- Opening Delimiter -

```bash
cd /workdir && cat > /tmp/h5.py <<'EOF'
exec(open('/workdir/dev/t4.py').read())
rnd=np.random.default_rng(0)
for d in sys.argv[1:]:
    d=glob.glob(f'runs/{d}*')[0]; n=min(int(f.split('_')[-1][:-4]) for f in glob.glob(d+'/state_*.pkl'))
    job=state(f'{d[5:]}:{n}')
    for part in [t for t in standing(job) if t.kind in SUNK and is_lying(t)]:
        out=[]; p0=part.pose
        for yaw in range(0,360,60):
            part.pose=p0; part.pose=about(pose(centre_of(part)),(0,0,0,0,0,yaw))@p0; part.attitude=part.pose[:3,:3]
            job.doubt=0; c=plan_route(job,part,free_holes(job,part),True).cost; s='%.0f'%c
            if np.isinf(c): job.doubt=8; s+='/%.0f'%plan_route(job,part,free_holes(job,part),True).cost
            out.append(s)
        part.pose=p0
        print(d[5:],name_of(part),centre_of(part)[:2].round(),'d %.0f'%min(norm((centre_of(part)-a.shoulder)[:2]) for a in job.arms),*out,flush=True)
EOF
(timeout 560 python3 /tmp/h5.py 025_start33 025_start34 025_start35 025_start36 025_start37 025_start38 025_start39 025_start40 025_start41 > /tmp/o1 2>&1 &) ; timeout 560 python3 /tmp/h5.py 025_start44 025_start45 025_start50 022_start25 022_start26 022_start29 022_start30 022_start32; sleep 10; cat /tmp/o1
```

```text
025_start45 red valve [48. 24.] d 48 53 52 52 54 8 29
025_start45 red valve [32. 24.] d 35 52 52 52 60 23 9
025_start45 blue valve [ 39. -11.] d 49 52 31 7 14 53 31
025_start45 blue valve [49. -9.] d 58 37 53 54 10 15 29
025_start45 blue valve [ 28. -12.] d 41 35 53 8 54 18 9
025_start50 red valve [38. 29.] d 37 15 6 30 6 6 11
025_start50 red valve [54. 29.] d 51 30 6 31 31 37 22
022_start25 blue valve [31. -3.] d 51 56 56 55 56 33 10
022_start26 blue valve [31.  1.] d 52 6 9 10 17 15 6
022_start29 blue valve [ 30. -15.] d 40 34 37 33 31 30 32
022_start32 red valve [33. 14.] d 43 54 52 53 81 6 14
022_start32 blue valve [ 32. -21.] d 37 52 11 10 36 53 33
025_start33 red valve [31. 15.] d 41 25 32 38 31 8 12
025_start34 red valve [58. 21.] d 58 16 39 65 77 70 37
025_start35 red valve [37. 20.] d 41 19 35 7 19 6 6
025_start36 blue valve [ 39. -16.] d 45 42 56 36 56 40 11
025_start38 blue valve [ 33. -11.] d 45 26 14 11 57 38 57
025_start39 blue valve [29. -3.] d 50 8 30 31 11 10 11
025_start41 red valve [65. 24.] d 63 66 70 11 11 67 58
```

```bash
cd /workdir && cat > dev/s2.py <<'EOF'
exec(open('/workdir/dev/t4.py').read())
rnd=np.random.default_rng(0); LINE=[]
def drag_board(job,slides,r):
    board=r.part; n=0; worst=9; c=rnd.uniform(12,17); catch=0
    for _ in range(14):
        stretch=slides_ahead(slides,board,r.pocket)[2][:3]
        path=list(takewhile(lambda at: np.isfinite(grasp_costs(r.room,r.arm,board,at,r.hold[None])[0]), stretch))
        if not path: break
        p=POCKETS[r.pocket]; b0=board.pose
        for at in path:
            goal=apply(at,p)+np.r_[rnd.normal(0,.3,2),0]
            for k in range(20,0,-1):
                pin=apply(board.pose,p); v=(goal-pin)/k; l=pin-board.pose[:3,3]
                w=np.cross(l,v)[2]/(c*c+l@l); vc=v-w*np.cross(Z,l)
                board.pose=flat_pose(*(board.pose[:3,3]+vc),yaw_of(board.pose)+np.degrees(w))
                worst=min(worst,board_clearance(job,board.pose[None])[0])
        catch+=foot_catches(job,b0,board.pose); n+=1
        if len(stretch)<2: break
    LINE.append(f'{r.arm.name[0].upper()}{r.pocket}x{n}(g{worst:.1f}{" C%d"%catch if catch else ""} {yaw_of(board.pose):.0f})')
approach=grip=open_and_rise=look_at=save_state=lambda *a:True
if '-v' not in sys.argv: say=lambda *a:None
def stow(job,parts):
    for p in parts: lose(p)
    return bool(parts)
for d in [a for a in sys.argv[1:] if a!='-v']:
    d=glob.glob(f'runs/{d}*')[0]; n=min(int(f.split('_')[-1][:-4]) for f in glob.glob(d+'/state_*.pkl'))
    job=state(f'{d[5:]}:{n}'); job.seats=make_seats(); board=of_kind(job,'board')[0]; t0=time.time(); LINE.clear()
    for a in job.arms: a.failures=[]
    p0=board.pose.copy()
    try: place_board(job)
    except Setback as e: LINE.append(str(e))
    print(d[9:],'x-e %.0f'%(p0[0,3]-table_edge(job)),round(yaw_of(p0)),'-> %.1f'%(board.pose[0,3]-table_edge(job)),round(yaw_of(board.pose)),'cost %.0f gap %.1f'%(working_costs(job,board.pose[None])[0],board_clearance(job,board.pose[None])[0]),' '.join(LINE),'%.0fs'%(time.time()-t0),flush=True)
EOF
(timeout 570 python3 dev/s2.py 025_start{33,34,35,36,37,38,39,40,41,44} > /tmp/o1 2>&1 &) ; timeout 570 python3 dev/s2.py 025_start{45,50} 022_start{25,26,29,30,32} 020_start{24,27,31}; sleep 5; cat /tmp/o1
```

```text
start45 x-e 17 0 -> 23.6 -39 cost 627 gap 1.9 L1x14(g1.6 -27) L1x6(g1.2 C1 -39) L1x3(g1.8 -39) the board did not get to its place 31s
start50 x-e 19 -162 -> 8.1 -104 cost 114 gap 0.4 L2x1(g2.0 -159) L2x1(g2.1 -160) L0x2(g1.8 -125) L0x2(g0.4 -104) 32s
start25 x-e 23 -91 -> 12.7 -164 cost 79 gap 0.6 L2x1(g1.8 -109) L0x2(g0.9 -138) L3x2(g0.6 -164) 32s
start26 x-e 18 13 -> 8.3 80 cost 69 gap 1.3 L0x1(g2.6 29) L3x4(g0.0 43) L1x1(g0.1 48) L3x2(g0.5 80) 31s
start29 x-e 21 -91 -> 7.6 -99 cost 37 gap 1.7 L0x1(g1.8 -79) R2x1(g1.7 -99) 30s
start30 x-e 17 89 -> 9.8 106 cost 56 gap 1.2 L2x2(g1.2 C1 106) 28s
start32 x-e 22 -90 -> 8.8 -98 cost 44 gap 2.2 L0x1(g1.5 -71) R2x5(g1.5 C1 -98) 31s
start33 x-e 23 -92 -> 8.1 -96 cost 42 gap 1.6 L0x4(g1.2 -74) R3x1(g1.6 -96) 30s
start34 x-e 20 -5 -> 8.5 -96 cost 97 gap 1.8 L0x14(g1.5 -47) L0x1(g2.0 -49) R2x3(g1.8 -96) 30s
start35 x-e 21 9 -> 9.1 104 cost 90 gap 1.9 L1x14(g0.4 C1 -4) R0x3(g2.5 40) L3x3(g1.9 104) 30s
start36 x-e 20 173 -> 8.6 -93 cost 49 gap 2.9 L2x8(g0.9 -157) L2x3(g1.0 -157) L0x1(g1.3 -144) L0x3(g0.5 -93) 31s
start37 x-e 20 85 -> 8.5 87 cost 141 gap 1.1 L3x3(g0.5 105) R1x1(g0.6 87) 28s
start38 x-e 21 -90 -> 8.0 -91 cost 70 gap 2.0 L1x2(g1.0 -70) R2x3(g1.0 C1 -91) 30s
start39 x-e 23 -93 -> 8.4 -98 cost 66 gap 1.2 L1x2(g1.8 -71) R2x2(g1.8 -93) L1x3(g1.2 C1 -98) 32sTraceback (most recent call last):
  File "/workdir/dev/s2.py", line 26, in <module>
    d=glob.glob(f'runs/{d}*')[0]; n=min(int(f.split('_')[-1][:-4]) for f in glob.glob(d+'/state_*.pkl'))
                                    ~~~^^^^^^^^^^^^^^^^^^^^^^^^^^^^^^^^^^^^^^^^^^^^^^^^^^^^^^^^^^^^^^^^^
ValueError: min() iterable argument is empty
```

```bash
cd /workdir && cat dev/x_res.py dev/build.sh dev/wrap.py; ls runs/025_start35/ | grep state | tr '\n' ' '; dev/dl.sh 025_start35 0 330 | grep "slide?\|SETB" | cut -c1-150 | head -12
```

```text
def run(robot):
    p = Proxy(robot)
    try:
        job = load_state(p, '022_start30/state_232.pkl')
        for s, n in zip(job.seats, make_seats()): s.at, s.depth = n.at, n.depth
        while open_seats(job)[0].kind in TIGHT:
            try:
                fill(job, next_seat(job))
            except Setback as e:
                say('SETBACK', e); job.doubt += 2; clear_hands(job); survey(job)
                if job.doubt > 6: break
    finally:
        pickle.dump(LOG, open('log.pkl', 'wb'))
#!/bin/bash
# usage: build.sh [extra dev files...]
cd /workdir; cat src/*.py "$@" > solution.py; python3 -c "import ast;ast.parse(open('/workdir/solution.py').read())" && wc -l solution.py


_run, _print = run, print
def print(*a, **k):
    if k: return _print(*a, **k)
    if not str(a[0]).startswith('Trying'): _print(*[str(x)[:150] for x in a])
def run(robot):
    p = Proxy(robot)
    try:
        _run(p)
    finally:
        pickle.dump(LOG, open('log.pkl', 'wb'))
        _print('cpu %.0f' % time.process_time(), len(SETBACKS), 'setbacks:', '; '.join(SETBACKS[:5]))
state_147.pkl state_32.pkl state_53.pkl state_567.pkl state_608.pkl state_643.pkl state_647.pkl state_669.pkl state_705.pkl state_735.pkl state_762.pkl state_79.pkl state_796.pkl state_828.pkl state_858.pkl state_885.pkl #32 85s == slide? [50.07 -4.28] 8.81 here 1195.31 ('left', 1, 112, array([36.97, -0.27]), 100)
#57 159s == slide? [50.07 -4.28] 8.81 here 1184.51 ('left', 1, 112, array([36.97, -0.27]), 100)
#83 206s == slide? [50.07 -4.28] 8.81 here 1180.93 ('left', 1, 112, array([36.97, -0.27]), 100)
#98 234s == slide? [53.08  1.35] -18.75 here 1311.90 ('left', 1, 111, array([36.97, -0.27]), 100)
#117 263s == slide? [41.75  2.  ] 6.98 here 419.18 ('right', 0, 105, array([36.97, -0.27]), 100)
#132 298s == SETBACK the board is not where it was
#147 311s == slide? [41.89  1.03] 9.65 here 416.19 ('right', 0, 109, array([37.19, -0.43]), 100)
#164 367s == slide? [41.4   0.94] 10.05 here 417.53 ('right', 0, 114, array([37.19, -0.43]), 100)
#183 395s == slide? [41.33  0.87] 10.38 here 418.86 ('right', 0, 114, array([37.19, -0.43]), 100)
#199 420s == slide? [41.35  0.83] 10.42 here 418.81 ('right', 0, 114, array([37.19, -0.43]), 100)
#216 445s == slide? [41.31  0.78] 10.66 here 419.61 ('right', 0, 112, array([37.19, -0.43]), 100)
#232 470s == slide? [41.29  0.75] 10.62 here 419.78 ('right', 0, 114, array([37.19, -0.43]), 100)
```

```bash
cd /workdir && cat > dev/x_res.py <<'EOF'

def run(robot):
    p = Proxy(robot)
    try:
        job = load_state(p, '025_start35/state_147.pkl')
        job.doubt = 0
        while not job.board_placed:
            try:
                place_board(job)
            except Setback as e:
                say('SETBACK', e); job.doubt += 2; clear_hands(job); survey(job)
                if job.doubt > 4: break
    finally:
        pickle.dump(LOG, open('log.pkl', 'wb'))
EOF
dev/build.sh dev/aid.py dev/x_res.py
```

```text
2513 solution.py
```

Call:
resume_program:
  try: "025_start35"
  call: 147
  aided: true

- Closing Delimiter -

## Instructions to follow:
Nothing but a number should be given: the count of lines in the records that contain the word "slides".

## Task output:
2